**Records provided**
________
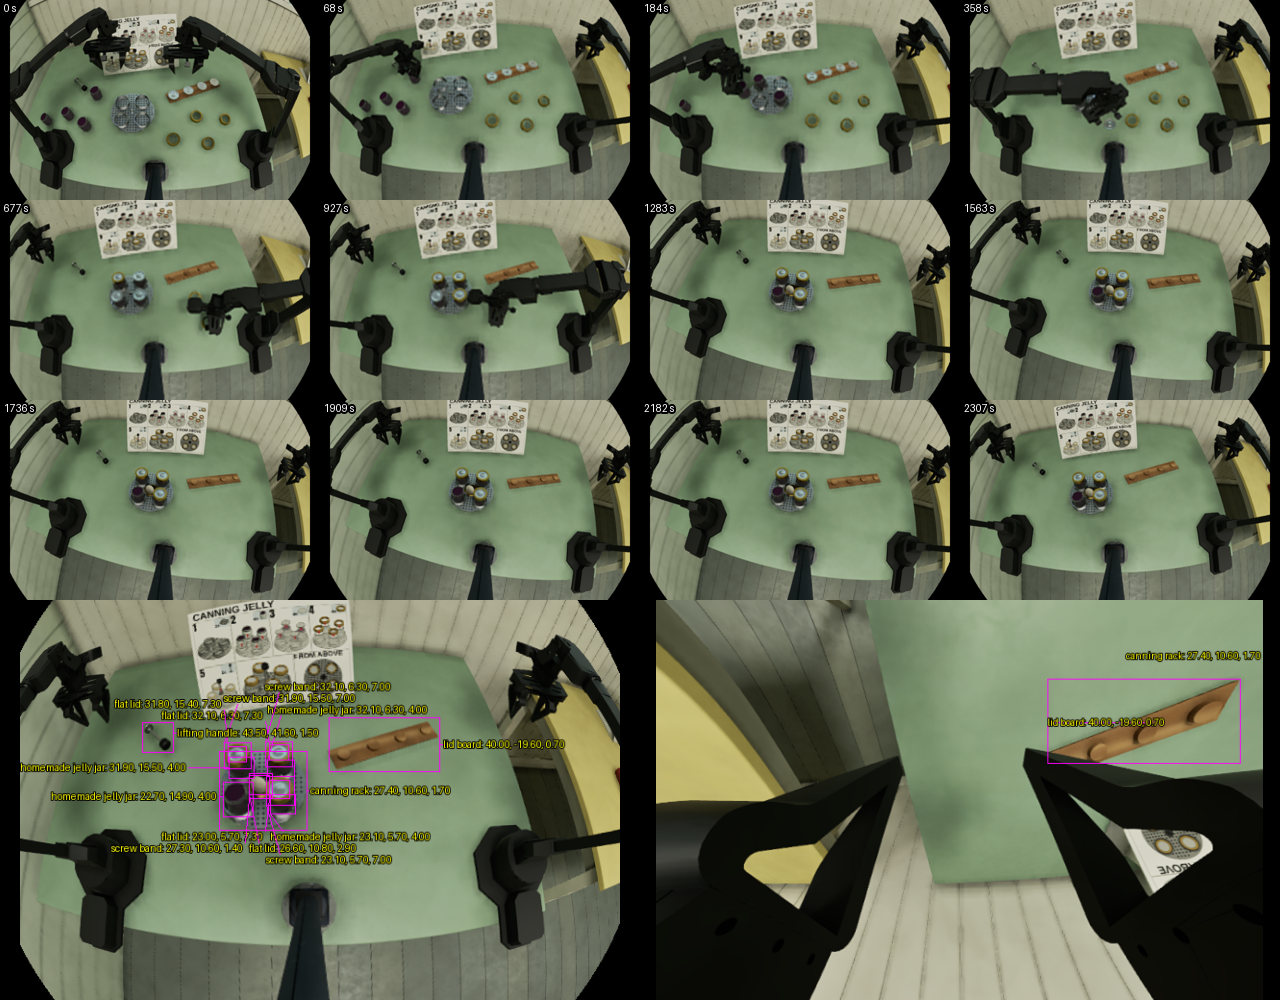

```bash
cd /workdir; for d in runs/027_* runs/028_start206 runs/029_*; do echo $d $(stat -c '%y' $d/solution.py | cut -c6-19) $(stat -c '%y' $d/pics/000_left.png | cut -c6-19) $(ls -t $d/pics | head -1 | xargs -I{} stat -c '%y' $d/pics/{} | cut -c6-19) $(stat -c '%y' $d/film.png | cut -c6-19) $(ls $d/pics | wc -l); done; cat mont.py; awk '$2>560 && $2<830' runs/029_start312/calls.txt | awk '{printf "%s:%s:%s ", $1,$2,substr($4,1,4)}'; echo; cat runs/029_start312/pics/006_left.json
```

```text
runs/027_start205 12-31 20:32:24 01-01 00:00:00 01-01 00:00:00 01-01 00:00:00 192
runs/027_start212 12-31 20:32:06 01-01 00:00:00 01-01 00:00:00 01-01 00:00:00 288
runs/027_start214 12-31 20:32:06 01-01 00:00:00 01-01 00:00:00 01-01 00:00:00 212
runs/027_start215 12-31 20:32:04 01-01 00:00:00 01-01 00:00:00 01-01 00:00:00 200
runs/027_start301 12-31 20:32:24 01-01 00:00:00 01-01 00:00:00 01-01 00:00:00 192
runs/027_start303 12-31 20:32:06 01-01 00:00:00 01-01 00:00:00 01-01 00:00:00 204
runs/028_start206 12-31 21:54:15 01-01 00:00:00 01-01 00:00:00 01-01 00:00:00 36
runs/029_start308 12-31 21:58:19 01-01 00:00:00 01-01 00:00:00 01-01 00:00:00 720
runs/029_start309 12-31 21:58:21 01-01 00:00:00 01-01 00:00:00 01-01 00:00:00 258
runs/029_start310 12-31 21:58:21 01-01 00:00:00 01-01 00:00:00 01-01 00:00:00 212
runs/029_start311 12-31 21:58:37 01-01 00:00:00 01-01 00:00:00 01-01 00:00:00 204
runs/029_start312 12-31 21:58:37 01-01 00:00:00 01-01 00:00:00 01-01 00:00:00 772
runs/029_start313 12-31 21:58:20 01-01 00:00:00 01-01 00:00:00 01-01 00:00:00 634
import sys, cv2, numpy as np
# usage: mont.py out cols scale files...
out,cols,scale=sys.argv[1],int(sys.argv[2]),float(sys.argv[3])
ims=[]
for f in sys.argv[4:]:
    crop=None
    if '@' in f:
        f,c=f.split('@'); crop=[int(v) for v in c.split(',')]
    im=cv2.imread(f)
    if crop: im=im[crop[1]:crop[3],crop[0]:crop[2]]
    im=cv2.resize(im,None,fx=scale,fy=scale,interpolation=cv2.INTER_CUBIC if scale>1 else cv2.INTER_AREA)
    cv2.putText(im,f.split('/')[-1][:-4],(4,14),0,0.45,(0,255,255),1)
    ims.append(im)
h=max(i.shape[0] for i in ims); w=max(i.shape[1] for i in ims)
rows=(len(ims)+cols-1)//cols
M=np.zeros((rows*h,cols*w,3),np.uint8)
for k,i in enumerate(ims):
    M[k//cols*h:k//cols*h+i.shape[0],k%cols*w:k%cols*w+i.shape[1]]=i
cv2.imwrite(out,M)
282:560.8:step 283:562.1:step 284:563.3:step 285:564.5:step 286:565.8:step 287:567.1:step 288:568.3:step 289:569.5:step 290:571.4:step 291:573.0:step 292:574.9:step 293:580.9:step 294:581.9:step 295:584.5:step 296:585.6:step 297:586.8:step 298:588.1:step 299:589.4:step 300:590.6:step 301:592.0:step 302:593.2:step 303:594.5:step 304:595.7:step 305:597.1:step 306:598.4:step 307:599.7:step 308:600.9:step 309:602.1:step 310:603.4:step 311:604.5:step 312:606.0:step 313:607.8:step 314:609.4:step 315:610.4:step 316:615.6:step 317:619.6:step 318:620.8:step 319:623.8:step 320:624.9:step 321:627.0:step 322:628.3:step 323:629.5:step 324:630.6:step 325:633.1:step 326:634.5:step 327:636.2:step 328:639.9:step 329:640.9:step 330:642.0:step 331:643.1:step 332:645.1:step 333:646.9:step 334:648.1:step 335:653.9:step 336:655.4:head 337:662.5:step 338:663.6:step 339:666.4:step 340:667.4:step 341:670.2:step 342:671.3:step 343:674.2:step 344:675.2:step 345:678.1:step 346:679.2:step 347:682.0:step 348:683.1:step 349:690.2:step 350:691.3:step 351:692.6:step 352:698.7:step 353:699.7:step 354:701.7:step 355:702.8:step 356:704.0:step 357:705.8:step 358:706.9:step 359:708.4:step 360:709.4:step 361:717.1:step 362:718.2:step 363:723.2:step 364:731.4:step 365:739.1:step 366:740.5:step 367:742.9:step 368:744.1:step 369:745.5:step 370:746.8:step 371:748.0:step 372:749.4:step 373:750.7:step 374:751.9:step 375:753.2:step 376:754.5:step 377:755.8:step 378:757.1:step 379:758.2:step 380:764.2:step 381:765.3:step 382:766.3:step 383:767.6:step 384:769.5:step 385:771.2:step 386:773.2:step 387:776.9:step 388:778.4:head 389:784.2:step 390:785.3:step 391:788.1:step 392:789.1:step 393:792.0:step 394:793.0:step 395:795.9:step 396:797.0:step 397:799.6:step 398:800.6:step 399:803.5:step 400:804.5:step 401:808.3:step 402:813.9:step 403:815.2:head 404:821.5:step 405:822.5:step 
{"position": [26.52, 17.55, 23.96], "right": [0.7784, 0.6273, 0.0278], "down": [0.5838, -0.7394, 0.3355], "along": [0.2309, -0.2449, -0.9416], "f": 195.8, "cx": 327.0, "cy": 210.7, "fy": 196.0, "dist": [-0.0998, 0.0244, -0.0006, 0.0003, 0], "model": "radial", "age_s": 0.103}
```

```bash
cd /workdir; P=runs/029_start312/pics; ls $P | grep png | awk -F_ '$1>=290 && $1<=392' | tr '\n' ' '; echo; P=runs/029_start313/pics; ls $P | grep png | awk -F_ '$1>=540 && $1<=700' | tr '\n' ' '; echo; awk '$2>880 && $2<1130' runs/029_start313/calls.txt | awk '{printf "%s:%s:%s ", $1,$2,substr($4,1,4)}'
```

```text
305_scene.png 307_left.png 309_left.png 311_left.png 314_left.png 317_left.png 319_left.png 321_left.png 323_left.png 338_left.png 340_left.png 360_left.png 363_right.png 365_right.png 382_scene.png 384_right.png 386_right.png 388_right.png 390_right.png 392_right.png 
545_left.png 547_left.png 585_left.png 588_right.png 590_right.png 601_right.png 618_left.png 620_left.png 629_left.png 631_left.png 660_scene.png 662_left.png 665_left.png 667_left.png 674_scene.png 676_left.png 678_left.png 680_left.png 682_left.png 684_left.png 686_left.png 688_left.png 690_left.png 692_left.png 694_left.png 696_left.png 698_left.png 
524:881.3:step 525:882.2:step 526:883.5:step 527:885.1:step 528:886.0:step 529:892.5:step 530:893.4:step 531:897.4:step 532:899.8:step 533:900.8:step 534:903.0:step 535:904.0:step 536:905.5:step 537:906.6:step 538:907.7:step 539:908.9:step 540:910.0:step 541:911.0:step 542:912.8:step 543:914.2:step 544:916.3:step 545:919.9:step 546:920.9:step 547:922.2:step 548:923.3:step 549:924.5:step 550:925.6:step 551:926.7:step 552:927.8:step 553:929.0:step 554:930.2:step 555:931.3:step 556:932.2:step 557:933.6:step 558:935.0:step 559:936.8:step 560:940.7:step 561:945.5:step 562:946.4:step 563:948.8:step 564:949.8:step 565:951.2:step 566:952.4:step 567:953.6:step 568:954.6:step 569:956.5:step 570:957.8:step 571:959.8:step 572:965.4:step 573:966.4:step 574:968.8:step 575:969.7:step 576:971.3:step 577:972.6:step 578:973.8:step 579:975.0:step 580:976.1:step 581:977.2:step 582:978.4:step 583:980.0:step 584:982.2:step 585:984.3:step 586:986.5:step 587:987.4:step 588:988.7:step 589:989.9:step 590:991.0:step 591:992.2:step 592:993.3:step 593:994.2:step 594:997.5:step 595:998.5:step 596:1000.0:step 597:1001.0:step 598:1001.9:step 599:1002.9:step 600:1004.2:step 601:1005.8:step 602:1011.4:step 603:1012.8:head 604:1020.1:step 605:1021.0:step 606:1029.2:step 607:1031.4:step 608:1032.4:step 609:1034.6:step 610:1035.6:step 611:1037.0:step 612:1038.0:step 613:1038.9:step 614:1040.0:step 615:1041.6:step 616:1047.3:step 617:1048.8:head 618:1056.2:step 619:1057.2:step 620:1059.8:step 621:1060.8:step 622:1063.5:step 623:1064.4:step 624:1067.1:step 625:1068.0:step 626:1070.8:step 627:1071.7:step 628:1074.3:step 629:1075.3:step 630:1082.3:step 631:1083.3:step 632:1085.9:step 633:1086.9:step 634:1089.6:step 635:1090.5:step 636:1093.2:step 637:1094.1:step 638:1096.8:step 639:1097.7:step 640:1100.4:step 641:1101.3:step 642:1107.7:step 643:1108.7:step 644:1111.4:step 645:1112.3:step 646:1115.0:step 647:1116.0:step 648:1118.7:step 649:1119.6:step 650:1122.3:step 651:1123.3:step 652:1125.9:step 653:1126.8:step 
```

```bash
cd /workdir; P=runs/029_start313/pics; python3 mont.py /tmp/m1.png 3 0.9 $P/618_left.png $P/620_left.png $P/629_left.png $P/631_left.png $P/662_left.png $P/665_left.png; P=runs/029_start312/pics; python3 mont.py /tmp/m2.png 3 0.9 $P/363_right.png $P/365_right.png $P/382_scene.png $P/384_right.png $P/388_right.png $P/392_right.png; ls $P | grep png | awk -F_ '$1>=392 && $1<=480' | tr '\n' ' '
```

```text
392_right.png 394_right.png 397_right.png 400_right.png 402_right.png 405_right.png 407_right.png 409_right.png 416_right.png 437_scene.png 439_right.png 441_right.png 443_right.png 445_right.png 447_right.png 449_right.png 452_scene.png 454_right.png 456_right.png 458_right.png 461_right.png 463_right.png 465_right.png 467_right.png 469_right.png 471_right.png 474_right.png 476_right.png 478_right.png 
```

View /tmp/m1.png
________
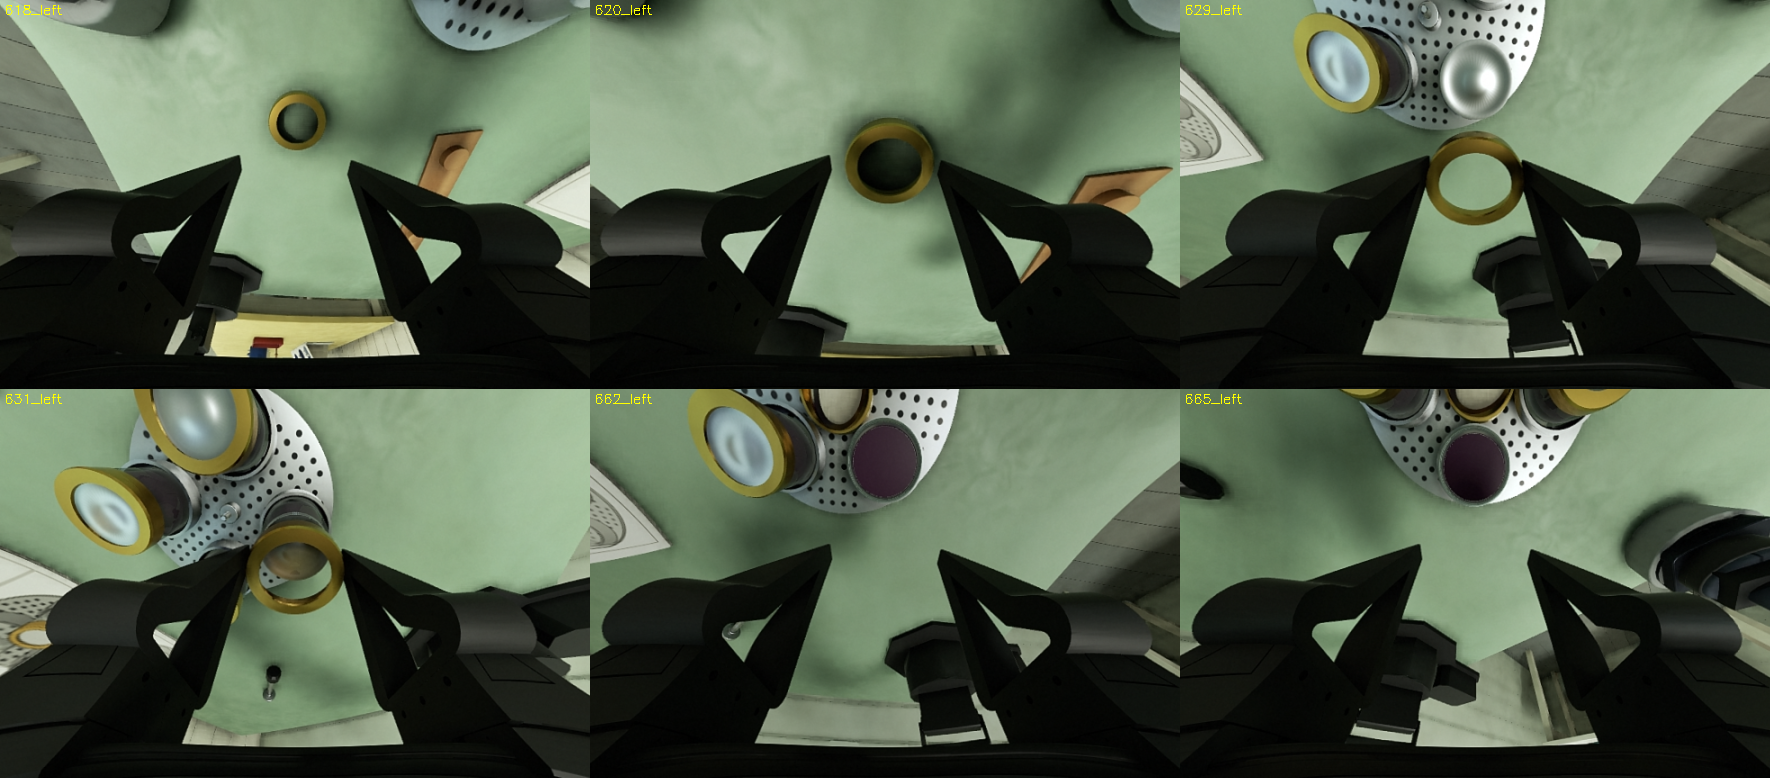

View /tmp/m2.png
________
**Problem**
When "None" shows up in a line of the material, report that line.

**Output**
    crop=None
    im=cv2.resize(im,None,fx=scale,fy=scale,interpolation=cv2.INTER_CUBIC if scale>1 else cv2.INTER_AREA)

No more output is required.